The peak in interest rates could signal a drop in rents
As inflation is dropping, the Reserve Bank (RBNZ) has ended OCR rate hikes and this could signal a decline in rents, CoreLogic says.
31 July 2023
Growth in rent values usually tracks roughly with movements in the cash rate. Not only has the OCR peaked, but most of the major banks are now forecasting a reduction in the cash rate and interest rates next year.
How are rents and interest rates related?
Rents and interest rates move together over time, so a peak in the cash rate may indicate that growth in rent values is also at (or near) a peak.
There are multiple reasons these two series might move together. For one, rents are an input in measuring inflation. When rents rise, inflation can rise, and this prompts the RBNZ to lift interest rates, the housing market forecaster says.
Secondly, interest rates can impact rent. Higher interest rates mean investment property becomes less attractive, which could slow the delivery of new rental stock coming to market, and this could push rents higher.
Other factors affecting investment activity can have an impact on the rental market.
For example, rental supply started dropping off in 2021 when the Government announced the phasing out of mortgage interest payments offset against rental income for tax deduction purposes. This was to deter investment in existing houses.
That, together with rising interest rates, led to investors sitting on the side lines and buying activity waned.
Have higher interest rates forced investors to increase rents?
Investors may have increased rents to help fund higher mortgage costs and offset the loss of tax deductibility, but it’s unlikely rents have been increased to the full extent of interest cost increases.
Valocity research shows there has been a sharp increase in the amount negatively-geared investors are having to top their properties.
The numbers have increased substantially, from $5000 on average a year in 2021 to $30,000 today, as a result of higher interest rates, an article in Stuff indicated.
Valocity senior research analyst Wayne Shum said some owners were now reliant upon house prices rising 2.7% to 3% per year in order for the expense of holding the property to be worth it.
To put recent rate hikes in perspective, Trade Me’s monthly median rent asking prices have increased from $570 in May last year to $610 in May this year . However, mortgage costs of a new investment loan are estimated to have increased from $1,811 per month from May last year on the median New Zealand dwelling to $2,339 in May this year.
Trade Me expects to see rents taper off later in the year as landlords respond to stalling wages and tenants' lack of disposable income. It is already seeing the market impacted by changes to tax policies, and higher interest rates.
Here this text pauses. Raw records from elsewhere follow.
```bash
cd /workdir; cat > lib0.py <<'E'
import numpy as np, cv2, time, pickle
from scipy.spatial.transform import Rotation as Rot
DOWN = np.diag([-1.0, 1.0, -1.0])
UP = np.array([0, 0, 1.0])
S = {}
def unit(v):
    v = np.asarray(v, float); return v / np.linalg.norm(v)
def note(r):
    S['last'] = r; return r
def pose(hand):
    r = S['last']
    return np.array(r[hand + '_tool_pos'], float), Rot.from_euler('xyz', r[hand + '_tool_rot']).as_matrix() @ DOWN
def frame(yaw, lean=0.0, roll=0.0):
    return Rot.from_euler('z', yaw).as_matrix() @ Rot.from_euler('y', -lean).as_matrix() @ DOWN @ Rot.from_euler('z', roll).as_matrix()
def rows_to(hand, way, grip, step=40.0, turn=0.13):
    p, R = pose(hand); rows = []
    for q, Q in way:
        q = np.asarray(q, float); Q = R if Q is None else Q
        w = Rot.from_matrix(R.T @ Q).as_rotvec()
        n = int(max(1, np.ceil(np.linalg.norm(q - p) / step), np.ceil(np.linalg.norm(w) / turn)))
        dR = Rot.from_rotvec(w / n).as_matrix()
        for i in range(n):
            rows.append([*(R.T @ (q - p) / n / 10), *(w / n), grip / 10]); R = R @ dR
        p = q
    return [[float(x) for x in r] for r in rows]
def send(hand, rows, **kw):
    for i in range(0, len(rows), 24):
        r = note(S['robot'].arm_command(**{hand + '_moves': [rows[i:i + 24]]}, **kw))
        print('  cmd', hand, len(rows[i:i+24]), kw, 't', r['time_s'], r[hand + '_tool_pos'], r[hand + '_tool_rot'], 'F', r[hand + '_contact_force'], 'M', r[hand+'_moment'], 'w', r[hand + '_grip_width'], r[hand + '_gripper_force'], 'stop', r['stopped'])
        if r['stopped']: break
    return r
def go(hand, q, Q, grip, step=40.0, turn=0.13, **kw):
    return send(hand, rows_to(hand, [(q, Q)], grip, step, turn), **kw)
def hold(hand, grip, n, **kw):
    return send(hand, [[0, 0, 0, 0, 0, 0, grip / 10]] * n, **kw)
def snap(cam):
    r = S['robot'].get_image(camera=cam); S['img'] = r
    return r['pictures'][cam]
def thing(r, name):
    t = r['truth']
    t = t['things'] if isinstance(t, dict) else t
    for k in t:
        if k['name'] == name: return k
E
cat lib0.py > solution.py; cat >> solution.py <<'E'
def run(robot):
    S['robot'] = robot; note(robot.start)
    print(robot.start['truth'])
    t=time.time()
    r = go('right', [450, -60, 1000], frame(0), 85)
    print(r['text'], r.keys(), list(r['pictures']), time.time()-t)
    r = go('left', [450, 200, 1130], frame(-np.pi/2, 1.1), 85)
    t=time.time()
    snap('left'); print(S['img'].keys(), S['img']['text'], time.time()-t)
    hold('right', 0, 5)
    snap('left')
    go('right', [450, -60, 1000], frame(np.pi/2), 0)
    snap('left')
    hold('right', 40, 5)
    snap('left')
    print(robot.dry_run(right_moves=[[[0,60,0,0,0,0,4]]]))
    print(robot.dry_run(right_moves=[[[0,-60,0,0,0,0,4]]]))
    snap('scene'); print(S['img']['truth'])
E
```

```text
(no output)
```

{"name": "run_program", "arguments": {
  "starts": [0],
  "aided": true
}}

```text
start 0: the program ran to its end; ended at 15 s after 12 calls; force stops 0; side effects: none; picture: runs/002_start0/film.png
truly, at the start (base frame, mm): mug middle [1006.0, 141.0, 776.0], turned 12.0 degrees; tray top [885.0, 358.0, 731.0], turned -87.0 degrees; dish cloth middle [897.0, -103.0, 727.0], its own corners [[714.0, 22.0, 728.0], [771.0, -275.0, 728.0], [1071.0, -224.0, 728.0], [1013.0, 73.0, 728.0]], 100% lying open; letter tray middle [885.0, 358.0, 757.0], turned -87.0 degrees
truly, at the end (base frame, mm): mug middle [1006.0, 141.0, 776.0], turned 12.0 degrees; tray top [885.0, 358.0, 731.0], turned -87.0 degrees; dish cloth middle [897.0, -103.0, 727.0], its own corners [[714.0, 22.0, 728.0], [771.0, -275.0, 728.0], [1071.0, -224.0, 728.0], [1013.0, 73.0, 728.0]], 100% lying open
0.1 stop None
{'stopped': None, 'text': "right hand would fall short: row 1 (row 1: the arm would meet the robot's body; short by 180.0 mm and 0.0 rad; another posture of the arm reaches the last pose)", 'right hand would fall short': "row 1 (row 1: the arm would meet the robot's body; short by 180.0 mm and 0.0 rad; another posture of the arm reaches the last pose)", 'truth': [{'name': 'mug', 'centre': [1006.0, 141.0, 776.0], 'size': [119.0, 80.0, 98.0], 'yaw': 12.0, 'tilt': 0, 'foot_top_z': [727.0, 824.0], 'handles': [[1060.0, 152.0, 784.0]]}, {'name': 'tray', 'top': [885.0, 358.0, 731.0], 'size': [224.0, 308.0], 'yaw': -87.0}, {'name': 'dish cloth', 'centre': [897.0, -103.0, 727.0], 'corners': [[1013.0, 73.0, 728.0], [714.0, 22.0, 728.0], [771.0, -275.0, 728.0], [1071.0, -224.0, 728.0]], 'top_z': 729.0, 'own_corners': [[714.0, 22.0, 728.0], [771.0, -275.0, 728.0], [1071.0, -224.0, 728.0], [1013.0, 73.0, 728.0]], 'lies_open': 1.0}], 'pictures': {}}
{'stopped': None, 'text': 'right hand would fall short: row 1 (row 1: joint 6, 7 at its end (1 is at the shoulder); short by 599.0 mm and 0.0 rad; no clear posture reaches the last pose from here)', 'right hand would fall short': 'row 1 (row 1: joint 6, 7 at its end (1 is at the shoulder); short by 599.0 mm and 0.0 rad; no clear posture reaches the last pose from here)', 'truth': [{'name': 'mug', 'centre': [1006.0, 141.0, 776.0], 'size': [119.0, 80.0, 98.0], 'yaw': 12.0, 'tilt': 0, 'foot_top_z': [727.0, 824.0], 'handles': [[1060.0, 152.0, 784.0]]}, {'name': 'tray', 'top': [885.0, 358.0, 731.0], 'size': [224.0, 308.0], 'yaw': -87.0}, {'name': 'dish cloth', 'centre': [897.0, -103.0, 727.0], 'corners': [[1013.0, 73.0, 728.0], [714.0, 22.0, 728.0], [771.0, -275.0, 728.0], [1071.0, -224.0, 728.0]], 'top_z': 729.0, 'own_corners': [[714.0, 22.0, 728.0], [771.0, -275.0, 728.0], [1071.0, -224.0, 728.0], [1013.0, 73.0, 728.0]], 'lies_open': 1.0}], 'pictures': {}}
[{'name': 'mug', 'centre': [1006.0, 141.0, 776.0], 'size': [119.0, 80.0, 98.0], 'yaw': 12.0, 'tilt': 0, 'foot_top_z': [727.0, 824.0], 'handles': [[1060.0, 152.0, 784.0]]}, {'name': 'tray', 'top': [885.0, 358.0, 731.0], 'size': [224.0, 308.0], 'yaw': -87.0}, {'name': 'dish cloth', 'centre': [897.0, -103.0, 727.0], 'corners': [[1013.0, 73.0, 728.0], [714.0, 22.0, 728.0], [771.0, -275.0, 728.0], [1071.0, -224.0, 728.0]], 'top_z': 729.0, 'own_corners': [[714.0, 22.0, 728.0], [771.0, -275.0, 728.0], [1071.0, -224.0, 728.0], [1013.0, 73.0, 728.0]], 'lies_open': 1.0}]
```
Investors who have no mortgage or a small mortgage may have also taken advantage of tight rental market conditions to increase the return on their investment properties.
Irrespective of mortgage costs, rents can generally only rise substantially if the rental market is competitive, and tenants cannot find alternative accommodation to bargain with; in other words, rents rise when demand for rental accommodation is outweighing supply.
It’s clear that the rental market was tightening well before interest rates started to rise. It tightened from a number of factors besides interest rates, including investor uncertainty.
Higher interest rates and the lack of tax deductibility slowed investment activity last year and is still continuing, but they haven’t been the sole cause of rental increases.
Rent growth is expected to slow in 2024 for a number of reasons:
- As renting becomes less affordable, numbers will swell on Housing New Zealand’s waiting list, which will reduce rental demand.
- Construction cost increases are easing, and fewer building consents means the construction space may also unwind next year. As the elevated pipeline of residential dwellings under construction are completed, renters who may have been waiting for new homes to be completed can exit the rental market.
- Next year may see a lift in rental supply from government initiatives around social and community housing provision, and build-to-rent projects will gradually flow into the market.
Housing finance data shows investors are already returning to the housing market, and this bounce-back is likely to be stronger next year if interest rates decline and home values continue to rise.
RBNZ figures show the share of new lending to investors in May rose from 16.6% in April to 16.9% in May. However, compared to one year ago, the share to investors has fallen from 17.5% in May 2022.
While national rent values have never seen an annual decline, rent growth is likely to continue moderating as the supply dries up.
Trade Me figures show the supply, or the number of properties available to rent in May was down 19 per cent from May 2022, while demand was up 35 per cent.
There were a number of factors driving this including the collapse of tourism and migration during the pandemic, leading to investors pulling their short-term rentals, and putting those properties into the long-term rental market.
Now that has reversed. People are moving their properties back into the tourism market where they can make money with fewer obligations.